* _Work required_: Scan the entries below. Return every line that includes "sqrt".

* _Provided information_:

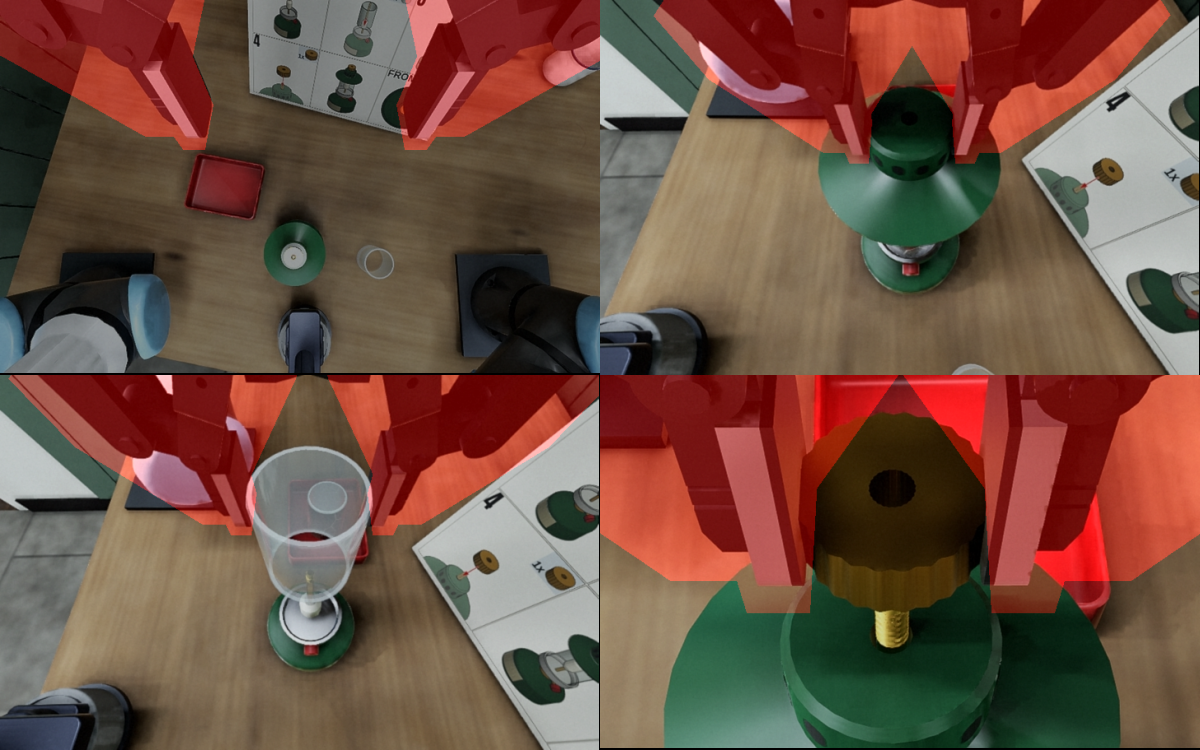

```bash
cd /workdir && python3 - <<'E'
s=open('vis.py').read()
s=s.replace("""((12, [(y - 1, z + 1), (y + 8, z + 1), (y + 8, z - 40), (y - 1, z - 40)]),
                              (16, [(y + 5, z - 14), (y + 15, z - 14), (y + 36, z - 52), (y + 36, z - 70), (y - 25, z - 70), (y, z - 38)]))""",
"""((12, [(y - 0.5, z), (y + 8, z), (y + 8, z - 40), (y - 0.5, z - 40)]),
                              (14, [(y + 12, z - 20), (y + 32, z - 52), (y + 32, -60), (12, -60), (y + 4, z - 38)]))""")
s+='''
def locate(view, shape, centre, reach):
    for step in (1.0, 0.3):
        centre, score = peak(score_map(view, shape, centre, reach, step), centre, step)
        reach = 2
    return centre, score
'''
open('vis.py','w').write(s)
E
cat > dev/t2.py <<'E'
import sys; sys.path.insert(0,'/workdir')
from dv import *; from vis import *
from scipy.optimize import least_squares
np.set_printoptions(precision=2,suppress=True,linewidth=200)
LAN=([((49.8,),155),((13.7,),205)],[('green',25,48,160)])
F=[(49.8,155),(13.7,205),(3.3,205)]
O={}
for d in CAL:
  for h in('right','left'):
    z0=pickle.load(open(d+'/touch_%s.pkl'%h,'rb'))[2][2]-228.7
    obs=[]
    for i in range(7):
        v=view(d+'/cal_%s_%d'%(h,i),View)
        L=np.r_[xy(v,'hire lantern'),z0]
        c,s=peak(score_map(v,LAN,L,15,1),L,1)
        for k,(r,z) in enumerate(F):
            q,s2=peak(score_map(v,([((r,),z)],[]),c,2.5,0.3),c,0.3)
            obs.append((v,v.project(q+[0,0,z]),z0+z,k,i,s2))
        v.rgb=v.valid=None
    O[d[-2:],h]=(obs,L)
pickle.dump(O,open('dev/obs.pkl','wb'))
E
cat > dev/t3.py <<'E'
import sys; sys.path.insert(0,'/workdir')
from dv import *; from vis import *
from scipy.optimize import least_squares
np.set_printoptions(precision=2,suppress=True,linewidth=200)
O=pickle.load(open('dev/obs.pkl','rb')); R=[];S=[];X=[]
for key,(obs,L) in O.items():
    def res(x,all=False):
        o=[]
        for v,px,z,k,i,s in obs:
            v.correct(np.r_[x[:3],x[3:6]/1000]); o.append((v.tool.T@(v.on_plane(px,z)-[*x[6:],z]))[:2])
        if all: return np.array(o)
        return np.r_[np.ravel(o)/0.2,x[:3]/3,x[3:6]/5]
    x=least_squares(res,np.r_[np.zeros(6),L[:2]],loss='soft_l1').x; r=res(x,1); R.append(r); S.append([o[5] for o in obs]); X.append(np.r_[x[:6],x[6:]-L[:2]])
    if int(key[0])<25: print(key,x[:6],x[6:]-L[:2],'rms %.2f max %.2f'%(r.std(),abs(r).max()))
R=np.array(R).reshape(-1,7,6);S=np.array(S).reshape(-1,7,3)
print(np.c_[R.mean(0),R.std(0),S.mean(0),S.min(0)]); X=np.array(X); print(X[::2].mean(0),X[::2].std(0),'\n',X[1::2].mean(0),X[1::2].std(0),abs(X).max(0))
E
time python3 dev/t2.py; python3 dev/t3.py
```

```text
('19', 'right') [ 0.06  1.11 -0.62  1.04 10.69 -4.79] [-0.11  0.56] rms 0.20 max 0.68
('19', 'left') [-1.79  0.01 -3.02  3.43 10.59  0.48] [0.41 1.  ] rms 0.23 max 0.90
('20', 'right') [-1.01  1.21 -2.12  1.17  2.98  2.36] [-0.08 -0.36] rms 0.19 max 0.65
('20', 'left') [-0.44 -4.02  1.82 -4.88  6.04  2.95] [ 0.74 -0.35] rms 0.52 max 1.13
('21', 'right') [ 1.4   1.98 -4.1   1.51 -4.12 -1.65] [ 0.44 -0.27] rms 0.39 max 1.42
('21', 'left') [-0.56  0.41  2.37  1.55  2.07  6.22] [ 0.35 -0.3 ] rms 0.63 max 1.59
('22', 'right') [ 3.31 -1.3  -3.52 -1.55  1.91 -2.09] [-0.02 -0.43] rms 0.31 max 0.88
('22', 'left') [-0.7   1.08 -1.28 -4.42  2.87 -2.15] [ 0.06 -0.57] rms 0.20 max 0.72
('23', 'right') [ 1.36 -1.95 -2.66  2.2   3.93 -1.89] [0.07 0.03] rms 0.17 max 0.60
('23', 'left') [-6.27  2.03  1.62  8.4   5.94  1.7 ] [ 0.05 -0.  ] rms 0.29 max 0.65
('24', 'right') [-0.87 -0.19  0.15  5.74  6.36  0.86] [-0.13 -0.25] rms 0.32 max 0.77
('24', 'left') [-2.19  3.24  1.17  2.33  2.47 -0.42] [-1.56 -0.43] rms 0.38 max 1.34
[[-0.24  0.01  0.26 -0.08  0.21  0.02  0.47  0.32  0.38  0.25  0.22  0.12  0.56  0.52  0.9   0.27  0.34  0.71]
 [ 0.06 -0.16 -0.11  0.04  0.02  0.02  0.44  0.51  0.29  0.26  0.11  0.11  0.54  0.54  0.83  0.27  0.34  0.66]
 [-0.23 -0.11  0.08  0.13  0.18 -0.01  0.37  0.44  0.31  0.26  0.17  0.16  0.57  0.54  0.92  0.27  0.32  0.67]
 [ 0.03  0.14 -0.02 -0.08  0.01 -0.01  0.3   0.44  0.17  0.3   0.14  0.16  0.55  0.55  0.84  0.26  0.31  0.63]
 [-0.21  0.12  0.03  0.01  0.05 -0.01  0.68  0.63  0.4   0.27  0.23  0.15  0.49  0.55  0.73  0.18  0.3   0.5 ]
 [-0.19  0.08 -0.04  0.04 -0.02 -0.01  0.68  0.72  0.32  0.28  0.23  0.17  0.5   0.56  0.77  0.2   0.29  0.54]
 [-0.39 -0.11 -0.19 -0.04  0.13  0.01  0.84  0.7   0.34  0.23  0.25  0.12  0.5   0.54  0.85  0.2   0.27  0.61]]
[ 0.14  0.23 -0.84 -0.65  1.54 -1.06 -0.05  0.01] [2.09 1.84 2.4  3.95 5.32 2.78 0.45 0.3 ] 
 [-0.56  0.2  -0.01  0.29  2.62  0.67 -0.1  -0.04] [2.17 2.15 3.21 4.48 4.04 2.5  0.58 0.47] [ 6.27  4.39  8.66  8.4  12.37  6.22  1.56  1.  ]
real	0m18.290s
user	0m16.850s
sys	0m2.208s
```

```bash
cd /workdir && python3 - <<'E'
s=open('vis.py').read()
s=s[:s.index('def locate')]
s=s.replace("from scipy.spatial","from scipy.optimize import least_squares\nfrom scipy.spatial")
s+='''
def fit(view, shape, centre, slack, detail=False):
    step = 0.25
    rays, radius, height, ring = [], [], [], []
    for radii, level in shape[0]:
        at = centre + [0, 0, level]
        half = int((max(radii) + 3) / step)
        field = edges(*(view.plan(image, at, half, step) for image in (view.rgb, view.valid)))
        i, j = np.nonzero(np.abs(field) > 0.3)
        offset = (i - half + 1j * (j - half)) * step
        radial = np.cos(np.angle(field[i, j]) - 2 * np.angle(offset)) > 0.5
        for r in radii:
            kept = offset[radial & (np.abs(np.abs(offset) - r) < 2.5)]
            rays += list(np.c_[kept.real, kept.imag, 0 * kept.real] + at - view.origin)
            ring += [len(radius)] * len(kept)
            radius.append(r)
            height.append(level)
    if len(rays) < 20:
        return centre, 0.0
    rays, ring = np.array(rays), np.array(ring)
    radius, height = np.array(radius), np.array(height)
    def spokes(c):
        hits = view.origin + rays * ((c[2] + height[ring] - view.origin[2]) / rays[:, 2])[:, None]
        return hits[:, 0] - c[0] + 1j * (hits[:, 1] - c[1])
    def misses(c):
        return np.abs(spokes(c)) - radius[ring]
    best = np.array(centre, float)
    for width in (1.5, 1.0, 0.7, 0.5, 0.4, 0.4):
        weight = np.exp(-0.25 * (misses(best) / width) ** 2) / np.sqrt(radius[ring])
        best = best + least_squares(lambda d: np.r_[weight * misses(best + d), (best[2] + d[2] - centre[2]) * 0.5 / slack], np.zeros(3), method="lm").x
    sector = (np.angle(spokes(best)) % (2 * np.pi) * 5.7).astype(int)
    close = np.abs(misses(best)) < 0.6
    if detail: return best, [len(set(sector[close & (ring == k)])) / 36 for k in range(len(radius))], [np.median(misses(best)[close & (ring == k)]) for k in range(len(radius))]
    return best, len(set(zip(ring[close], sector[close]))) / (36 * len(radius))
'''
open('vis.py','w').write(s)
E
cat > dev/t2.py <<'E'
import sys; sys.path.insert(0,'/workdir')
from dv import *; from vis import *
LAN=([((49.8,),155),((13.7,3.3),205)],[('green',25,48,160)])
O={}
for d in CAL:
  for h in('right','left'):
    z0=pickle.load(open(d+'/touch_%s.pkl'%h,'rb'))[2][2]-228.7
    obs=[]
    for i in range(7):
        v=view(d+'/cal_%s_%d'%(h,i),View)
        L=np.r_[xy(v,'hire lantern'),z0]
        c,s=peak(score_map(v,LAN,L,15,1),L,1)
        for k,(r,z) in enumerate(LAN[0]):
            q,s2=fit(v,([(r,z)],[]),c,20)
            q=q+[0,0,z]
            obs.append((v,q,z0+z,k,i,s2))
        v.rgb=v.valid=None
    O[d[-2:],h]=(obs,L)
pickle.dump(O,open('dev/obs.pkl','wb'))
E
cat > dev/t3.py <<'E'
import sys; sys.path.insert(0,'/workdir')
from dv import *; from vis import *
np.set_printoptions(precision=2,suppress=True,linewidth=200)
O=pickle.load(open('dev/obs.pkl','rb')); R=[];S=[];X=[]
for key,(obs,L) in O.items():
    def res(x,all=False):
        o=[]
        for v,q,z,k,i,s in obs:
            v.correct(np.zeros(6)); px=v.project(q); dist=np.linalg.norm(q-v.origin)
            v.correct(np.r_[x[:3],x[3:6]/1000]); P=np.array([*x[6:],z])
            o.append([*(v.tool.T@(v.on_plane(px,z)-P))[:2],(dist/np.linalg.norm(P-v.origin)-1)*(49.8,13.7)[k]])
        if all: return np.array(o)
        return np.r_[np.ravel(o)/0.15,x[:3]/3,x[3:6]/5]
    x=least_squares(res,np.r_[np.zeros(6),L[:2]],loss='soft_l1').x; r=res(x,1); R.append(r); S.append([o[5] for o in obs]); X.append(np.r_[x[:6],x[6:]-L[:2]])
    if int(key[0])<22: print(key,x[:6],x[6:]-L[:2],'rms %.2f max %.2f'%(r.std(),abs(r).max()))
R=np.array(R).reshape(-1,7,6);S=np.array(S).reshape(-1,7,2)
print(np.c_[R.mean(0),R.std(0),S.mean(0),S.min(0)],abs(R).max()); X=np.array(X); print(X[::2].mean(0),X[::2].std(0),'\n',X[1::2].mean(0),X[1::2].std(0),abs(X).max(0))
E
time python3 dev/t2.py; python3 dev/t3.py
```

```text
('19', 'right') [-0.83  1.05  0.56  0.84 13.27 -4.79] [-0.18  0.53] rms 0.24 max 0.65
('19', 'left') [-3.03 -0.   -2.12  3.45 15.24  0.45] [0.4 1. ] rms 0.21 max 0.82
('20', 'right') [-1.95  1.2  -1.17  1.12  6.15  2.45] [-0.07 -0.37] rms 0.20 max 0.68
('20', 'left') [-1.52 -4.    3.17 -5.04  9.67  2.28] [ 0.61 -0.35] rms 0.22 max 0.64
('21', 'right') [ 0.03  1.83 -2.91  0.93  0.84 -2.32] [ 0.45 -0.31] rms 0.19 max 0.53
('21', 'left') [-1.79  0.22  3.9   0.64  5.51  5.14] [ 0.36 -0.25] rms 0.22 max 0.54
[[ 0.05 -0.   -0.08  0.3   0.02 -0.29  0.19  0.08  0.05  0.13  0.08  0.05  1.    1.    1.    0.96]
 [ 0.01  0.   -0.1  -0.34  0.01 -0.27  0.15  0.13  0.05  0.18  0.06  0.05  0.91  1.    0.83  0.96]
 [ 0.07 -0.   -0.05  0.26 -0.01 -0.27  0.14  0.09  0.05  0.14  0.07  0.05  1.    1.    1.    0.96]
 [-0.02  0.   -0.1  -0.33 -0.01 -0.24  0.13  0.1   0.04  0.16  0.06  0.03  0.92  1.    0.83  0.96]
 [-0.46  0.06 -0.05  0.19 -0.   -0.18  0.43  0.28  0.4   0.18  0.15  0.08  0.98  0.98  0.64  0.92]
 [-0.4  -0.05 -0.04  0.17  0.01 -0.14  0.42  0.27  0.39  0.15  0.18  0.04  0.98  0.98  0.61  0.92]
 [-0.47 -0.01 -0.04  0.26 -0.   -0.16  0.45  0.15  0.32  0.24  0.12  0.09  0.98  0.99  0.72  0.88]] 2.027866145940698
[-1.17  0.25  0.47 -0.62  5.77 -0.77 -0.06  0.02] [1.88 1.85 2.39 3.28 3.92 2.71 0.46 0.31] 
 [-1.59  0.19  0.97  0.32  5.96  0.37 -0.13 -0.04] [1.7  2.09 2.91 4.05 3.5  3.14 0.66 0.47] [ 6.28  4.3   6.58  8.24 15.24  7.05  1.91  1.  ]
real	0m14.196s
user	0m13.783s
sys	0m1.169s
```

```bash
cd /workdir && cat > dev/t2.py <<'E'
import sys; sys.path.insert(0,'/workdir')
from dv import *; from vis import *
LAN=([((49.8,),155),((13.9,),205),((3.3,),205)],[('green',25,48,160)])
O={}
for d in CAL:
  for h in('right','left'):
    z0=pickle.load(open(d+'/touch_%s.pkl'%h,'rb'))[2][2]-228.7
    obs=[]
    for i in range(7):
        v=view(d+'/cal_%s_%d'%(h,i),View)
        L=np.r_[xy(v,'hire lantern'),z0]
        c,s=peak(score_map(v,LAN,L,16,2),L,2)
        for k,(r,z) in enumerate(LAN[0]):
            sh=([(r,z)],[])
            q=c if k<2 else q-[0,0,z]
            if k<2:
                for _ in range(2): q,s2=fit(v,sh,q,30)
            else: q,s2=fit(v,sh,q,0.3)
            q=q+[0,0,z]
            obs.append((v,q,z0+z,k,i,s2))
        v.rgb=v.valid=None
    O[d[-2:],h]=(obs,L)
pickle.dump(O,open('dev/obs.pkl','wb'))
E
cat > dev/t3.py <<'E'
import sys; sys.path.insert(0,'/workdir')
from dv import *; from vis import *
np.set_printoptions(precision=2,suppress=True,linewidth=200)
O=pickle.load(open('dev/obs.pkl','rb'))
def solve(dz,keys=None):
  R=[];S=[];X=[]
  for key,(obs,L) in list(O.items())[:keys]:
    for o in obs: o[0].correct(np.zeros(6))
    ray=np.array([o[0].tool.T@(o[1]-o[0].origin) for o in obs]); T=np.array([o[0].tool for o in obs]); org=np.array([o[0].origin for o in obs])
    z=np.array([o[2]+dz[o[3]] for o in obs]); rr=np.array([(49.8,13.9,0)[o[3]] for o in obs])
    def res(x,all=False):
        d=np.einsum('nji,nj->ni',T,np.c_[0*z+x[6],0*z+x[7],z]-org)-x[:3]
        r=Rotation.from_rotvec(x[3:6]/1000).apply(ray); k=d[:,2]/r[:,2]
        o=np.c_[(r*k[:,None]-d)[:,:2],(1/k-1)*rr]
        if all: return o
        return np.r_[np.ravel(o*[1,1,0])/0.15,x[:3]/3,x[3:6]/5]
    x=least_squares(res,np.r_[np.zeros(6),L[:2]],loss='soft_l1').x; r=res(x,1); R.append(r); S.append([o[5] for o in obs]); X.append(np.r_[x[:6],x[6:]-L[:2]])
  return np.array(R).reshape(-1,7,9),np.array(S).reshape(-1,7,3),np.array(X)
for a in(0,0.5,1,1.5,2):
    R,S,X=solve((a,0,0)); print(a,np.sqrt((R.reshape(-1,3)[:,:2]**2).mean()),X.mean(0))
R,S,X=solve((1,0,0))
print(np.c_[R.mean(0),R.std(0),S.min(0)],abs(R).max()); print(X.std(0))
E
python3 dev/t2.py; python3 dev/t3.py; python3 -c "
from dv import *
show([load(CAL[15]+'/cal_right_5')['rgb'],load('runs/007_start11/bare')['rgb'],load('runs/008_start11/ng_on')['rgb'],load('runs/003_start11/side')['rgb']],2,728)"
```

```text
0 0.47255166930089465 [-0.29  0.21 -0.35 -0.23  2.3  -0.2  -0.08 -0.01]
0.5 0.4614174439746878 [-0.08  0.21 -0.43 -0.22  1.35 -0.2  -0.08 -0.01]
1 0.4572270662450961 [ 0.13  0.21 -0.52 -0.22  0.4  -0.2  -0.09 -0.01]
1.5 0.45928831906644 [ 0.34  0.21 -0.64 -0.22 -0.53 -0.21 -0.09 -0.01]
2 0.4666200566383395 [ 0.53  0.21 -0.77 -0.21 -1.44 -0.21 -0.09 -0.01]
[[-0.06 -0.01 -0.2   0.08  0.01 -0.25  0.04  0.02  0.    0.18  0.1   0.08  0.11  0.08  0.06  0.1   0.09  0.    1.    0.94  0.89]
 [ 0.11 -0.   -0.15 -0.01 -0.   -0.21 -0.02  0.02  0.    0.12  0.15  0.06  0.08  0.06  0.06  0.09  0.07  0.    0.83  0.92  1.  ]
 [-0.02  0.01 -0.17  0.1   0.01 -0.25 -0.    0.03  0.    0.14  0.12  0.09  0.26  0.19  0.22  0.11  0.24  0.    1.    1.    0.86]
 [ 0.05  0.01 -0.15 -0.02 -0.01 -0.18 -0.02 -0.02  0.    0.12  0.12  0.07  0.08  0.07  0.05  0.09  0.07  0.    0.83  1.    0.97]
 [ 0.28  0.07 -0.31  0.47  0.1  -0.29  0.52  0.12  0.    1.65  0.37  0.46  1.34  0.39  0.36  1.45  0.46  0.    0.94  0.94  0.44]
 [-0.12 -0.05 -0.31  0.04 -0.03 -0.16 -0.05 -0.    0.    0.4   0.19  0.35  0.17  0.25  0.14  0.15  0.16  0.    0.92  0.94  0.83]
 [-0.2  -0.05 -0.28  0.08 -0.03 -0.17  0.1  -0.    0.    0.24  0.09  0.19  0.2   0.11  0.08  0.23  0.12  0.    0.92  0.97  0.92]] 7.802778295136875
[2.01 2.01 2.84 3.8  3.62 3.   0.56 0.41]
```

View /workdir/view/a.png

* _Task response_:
        weight = np.exp(-0.25 * (misses(best) / width) ** 2) / np.sqrt(radius[ring])
    R,S,X=solve((a,0,0)); print(a,np.sqrt((R.reshape(-1,3)[:,:2]**2).mean()),X.mean(0))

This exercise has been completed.